In a kind of embodiment that embodiment provides, the heat-conducting piece 124 of the first heat-conducting piece 122 and second can be distinguished
It is made of different materials, so that the thermal conductivity factor of first heat-conducting piece 122 is more than the heat conduction of second heat-conducting piece 124
Coefficient, the coefficient of expansion of first heat-conducting piece 122 are more than the coefficient of expansion of second heat-conducting piece 124.When battery
When the temperature of module 210 is too high, first heat-conducting piece 122 heat absorption contacted with the battery submodule group 210 expands, and described first
The thickness increase of heat-conducting piece 122 reduces the entire thermal resistance between the cold part 110 of the liquid and the battery submodule group 210, so as to accelerate
Heat conducts, and reduces the temperature of the battery submodule group 210.

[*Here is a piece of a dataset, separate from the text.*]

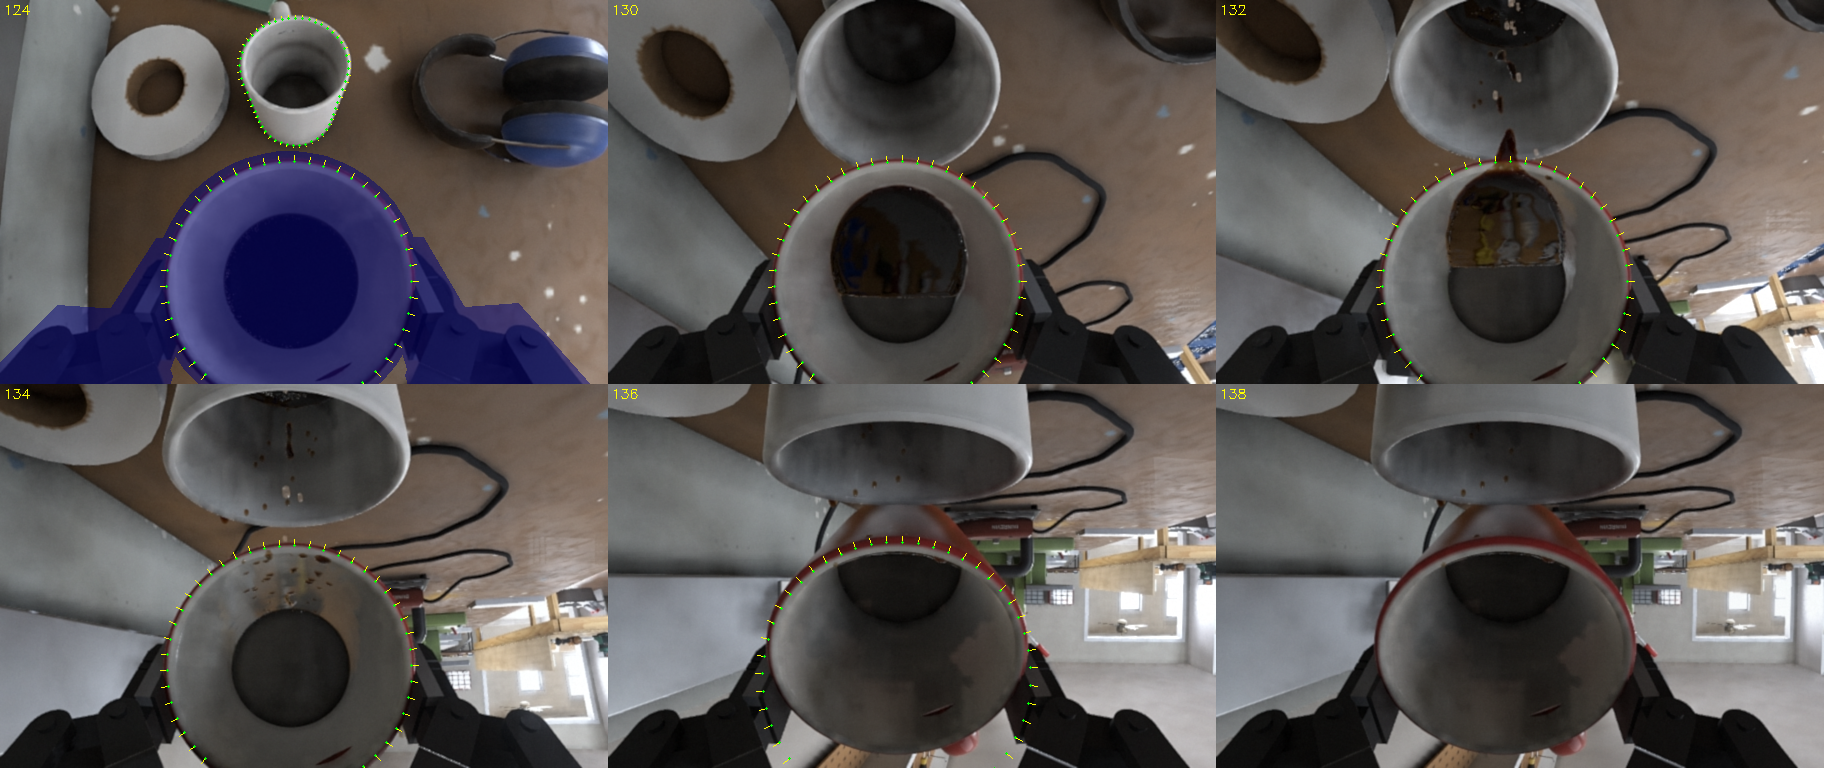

Fig. 6, Fig. 7 and Fig. 8 are referred to, Fig. 6 is the structural representation for the cold part 110 of liquid that the utility model preferred embodiment provides
Figure, Fig. 7 be the utility model preferred embodiment provide the first heat-conducting piece 122 structural representation, Fig. 8 be the utility model compared with
The structural representation for the second heat-conducting piece 124 that good embodiment provides.
In the present embodiment, the cold part 110 of the liquid is arranged to undulate structure, can effectively increase the cold part 110 of liquid and electricity
The contact area of pond module 200, improve radiating efficiency.
In the present embodiment, the shape and structure set according to the cold part 110 of the liquid, first heat-conducting piece 122 and second
Heat-conducting piece 124 may be configured as waveform platy structure, to increase first heat-conducting piece 122 and the battery submodule group 210
Contact area, and the contact area of increase second heat-conducting piece 124 and the cold part 110 of the liquid.
The utility model preferred embodiment also provides a kind of automobile, and the automobile includes engine and above-mentioned power-supply system
10.The power-supply system 10 is electrically connected with engine, and the power-supply system 10 provides electric energy to the engine, described to start
Machine converts electrical energy into mechanical energy and drives the motor racing.
In summary, the utility model preferred embodiment provides a kind of power-supply system and automobile.The power-supply system includes
Battery modules and the heat-transfer device for being regulated and controled to the temperature of the battery modules.The battery modules include multilayer by more
The battery submodule group that individual battery core laid out in parallel is formed.The heat-transfer device includes:The cold part of liquid and heat-conductive assembly.The cold part of liquid is set
Put between adjacent battery submodule group, the cold part of liquid is towards being provided with the heat conduction group on the side of the battery submodule group
Part, the heat-conductive assembly and the sub- module contact of the battery, the heat-conductive assembly are used in the battery submodule group and the liquid
Heat transfer is carried out between cold part.
Thus, by setting heat-transfer device, the temperature difference between multiple battery cores in battery modules can be carried out effective
Control, it can effectively extend the service life of battery modules.
Preferred embodiment of the present utility model is the foregoing is only, is not limited to the utility model, for this
For the technical staff in field, the utility model can have various modifications and variations.It is all in the spirit and principles of the utility model
Within, any modification, equivalent substitution and improvements made etc., it should be included within the scope of protection of the utility model.